‘If you enjoy therapy, you’re not doing it right’
My partner brought a ’52 lessons for life’ list to the dinner table last week. Quite a few were funny, some were brilliant, and one struck me as worth a ponder.
‘If you look forward to seeing your therapist, you’re not doing it right. Therapy is supposed to be painful,’ the list proclaimed.
Well, yes and no! Personally, I couldn’t do this job if my time with clients was pure pain and selfishly, I would be totally drained, if every client was miserable.
On the other hand, it is true that digging deep and excavating traumatic events from the past, is painful work. The memory likes to erase or fragment very traumatic events, so while the body stays reactive to it, the mind doesn’t recall it at all. This results in self-destructive behaviour, yet no ability to work out why. The path to recovery, is to patch together the memory, process it, learn from it and persuade the body (not just the mind) that it is firmly in the past.
In my work at a hypnotherapist, most of my clients have already tried CBT (free from the doctor), counselling and psychotherapy. Hypnotherapy seems to be their last-ditch attempt to change. I’m making no claims for hypnotherapy being better than the others, it might simply be that by this point, they are truly motivated to change!
Clients who have done previous therapy, are very good at talking about their issues, the formative events and situations and how they behave as a result.

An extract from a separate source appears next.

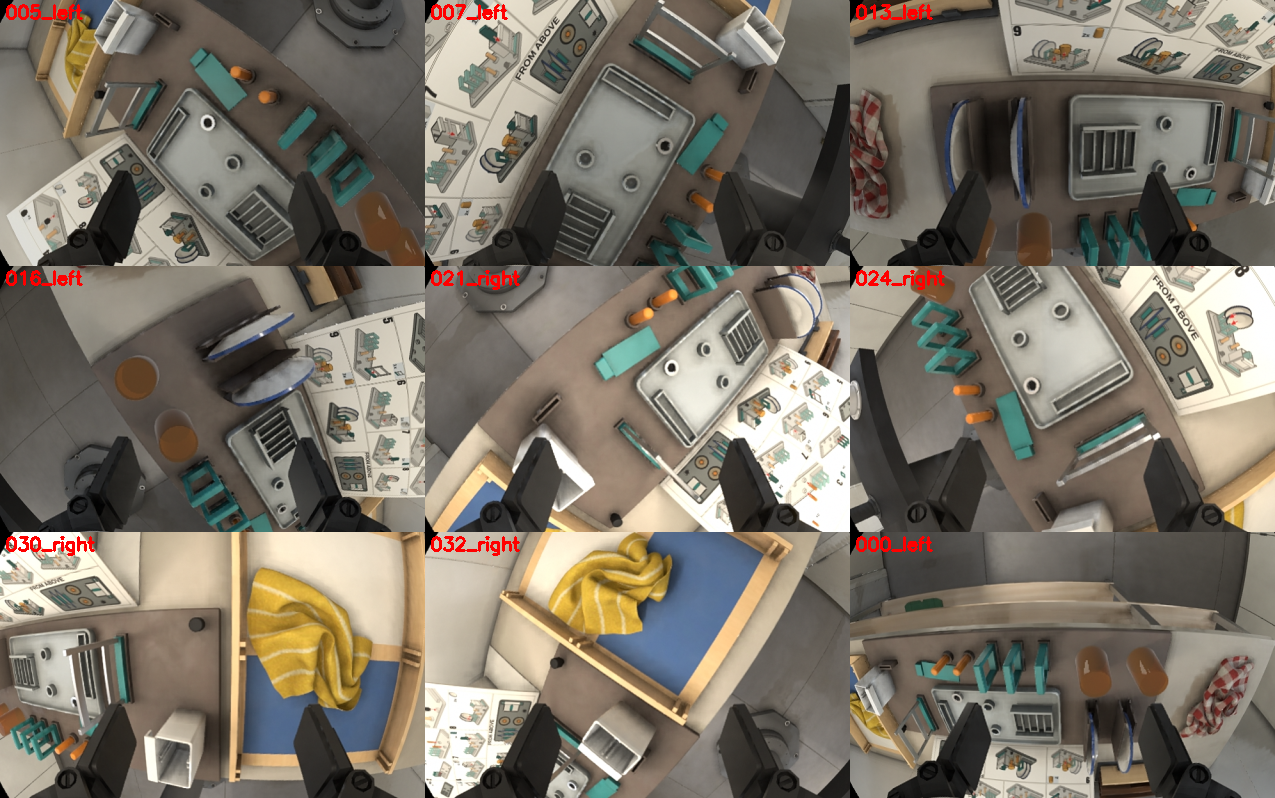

What they avoid, is going to the feelings. They might name it ‘shame’ but they avoid accessing the feeling of ‘shame’. Ever since reading ‘the body keeps the score’ (amazing book if you haven’t read it) I am convinced that ‘talking’ is good (we need to process) but accessing, exploring and forgiving the actual feelings held in the body, is how repair and recovery occurs.
So how do you sit with your feelings? I ask clients to close their eyes and explore within their body; where they feel tight, blocked or uncomfortable. I will often guide into hypnosis where they can talk to me about the images, sensations and memories that come up. In this process, I try to work out when the ‘head’ is taking over and encourage them to go back to the body where the feelings are. In Internal Family Systems, the process is to speak to the part that is protecting the person from a painful memory that it has exiled to protect the owner from the pain. Only by confronting, processing and choosing to re-configure, or to let go, can the protective part calm down and stop it’s destructive behaviour (eg/cutting, drinking).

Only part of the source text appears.